1848 Dombey and Son, published in one volume, heralds Dickens’s more mature and decidedly dark period, which over the next two decades yields such major works as David Copperfield, Bleak House, Hard Times, Little Dorrit, A Tale of Two Cities, Great Expectations, and Our Mutual Friend. Dickens begins to run a private theater, in which he acts and performs for charity. His company of amateurs includes painter Augustus Egg, who depicts scenes from novels by Sir Walter Scott, Thackeray, and other writers.

1850 Realism becomes a conscious agenda among artists working in media such as painting, literature, and theater.
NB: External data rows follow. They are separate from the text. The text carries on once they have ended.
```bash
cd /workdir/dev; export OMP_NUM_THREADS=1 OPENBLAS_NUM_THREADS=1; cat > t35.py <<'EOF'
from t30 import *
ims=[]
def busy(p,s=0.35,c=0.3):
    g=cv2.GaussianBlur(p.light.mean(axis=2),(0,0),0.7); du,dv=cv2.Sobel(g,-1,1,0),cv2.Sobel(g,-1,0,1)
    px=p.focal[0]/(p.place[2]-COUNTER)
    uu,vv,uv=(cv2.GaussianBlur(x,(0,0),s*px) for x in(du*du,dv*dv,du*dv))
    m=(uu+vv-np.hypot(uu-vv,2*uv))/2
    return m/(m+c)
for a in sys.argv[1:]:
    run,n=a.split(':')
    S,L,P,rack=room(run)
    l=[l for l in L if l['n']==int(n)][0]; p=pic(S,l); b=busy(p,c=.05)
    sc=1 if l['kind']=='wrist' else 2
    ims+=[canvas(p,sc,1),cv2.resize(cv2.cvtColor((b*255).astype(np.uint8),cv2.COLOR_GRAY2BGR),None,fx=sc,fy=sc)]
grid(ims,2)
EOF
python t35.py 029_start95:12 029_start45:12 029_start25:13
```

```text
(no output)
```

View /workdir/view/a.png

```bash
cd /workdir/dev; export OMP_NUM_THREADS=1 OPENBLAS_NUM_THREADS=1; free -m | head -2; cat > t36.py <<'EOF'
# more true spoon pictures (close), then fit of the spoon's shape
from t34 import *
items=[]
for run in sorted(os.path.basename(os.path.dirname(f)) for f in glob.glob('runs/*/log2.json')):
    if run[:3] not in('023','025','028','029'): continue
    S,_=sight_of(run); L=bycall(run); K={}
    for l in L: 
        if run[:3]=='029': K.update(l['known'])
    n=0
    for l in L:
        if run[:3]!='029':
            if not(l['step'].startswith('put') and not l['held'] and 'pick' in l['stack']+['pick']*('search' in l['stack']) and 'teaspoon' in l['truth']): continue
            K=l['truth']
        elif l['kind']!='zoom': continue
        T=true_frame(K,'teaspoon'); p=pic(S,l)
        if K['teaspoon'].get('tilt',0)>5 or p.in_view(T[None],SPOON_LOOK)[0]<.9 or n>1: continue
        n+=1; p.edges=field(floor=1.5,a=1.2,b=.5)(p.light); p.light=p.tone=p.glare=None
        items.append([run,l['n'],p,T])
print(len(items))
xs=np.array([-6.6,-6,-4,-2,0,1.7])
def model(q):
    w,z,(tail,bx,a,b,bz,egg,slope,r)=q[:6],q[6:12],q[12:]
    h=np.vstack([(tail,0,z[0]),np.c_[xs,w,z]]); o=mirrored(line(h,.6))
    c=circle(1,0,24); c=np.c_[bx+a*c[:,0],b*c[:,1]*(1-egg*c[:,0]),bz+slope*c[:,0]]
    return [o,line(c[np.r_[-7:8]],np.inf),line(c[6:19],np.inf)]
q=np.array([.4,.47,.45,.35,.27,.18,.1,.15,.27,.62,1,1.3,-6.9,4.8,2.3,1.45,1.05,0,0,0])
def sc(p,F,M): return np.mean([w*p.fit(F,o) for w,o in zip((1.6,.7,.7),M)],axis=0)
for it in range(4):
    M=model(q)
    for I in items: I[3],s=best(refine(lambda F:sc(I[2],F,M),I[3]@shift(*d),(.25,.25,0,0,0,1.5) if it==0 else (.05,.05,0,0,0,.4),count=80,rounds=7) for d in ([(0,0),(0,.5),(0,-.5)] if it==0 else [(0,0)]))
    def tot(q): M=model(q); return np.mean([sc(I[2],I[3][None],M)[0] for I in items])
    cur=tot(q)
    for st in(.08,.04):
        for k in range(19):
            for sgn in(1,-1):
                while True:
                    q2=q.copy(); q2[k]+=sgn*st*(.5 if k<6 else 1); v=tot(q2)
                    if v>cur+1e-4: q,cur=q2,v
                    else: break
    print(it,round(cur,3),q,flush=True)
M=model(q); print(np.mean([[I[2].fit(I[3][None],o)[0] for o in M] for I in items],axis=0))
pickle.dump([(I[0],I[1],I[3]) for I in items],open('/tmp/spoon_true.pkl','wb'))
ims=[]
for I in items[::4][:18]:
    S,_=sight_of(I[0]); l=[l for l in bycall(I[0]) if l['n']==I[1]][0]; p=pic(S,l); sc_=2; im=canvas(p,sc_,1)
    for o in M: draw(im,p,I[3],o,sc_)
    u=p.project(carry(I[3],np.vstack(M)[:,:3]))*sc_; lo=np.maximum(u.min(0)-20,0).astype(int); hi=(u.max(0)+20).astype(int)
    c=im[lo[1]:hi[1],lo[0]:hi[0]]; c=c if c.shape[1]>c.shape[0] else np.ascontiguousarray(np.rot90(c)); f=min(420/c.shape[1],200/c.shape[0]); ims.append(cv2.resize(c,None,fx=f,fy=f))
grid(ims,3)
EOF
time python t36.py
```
Dickens establishes his magazine Household Words, which is succeeded by the end of the decade by his publication All the Year Round.

1851 Dickens’s father dies. The author meets landscape painter Wilkie Collins, who has a gift for mystery writing and whom Dickens admires greatly. Dickens’s theater troupe performs before Queen Victoria.

1857 Dickens’s marriage becomes increasingly strained. The Frozen Deep, a melodrama written jointly by Dickens and Collins, stars Dickens and the enchanting actress Ellen Ternan, with whom he falls in love. Ternan, twenty-seven years Dickens’s junior, haunts the author’s fiction from this time on. Dickens tours Switzerland and Italy with Collins and Egg.

1858 Dickens embarks on an exhausting series of public readings, which earn him money but take a toll on his physical health. He and Catherine separate.

1860 Dickens settles in rural Gadshill, his residence for the rest of his life.

1861 Great Expectations is published in three volumes. Dickens begins a second series of public readings that lasts two years.

1863 Dickens’s mother dies, followed by his son Walter’s death in India. After quarreling with Thackeray, Dickens reconciles with him just before Thackeray’s death. The world’s first subway, the Metropolitan Railway, opens in London.

1865 A shaken Dickens survives a disastrous train accident after he returns from France with Ellen Ternan, who is rumored to be his mistress.